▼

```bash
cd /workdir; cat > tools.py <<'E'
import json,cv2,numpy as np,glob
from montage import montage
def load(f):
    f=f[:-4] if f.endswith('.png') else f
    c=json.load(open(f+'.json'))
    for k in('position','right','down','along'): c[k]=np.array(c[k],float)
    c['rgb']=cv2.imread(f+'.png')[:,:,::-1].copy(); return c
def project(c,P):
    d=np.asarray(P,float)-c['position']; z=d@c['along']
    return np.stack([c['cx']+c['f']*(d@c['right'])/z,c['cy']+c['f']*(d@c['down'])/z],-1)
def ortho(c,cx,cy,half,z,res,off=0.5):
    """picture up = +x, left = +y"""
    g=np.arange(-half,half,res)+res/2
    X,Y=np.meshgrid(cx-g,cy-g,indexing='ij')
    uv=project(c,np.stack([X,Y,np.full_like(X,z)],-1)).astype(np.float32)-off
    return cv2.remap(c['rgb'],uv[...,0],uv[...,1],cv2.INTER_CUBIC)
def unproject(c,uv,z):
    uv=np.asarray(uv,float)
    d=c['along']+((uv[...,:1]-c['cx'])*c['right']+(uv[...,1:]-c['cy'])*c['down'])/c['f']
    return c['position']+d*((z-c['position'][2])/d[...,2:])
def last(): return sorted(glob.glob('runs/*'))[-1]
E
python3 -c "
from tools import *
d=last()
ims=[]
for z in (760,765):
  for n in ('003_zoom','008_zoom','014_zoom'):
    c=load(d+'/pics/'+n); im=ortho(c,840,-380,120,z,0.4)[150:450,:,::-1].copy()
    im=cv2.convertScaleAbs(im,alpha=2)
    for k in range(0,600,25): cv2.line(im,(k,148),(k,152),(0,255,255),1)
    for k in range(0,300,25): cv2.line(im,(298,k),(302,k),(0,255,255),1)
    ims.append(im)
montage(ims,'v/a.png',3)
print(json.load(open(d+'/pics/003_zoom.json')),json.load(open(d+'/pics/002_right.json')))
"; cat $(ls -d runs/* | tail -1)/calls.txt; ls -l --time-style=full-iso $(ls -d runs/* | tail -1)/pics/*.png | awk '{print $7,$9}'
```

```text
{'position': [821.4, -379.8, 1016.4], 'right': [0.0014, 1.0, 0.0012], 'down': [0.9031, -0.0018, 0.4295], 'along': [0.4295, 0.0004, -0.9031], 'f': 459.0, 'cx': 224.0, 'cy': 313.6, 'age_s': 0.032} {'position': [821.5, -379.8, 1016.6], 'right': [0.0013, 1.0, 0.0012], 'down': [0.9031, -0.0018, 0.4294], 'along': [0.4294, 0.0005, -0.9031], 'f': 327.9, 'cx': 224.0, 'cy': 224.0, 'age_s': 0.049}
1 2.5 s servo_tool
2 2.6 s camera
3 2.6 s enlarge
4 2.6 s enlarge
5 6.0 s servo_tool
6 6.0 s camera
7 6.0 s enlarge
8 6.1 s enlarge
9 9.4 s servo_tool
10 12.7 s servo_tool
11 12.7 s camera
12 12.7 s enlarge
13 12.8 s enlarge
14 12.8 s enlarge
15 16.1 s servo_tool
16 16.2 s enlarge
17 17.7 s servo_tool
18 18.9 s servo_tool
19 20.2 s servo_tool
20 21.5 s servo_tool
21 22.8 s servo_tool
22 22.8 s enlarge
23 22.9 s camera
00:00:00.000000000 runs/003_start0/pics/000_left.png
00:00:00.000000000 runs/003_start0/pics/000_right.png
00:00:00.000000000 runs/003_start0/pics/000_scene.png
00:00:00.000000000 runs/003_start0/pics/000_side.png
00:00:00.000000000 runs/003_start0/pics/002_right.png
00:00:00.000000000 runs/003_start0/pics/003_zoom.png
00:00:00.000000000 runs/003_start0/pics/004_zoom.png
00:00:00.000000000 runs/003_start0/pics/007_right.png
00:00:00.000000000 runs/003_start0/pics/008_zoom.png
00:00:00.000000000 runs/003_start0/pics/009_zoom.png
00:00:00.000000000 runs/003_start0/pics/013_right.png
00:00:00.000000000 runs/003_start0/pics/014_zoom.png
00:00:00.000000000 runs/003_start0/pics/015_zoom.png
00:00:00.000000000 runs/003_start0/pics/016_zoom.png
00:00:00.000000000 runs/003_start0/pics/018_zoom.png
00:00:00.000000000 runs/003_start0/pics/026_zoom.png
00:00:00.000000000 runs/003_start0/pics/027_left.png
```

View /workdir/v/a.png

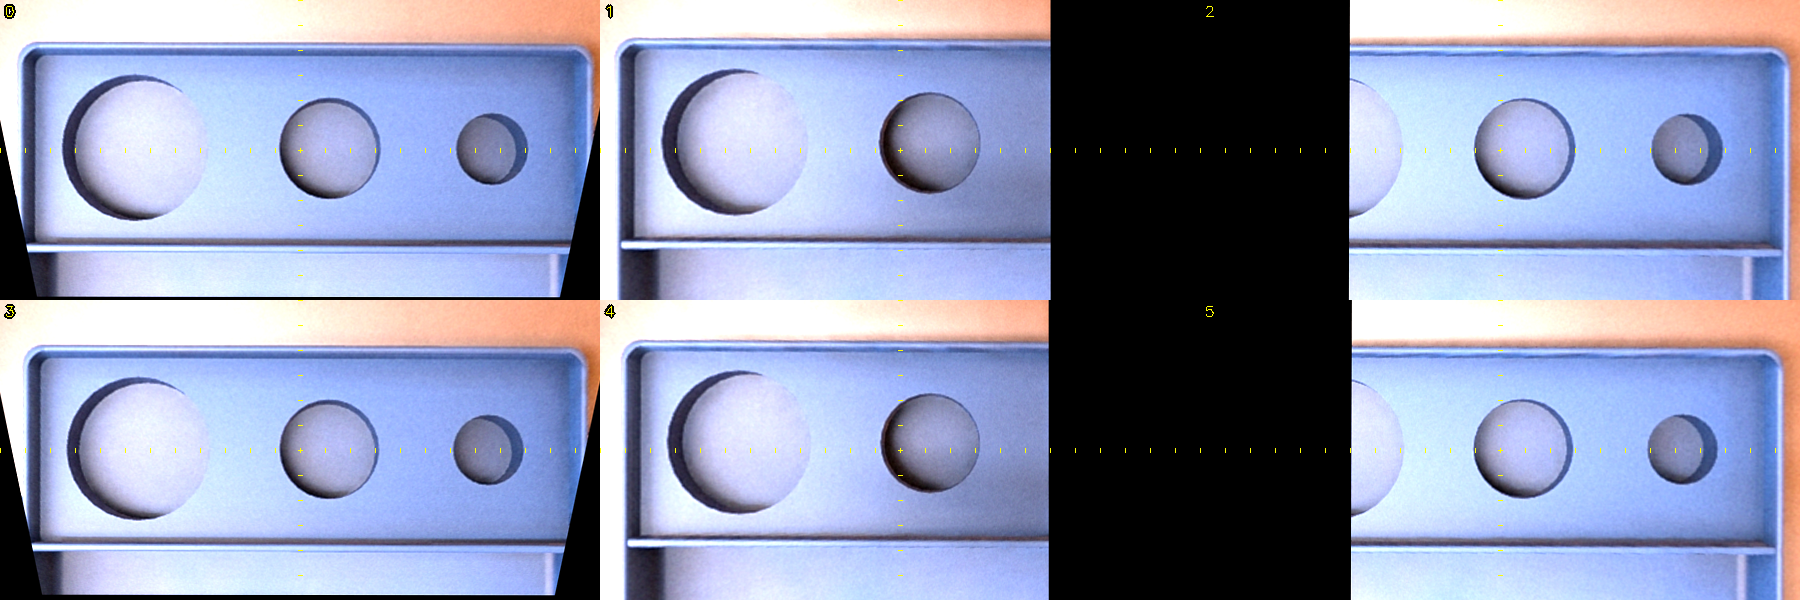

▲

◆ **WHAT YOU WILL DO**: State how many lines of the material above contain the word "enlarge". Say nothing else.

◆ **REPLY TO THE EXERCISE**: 9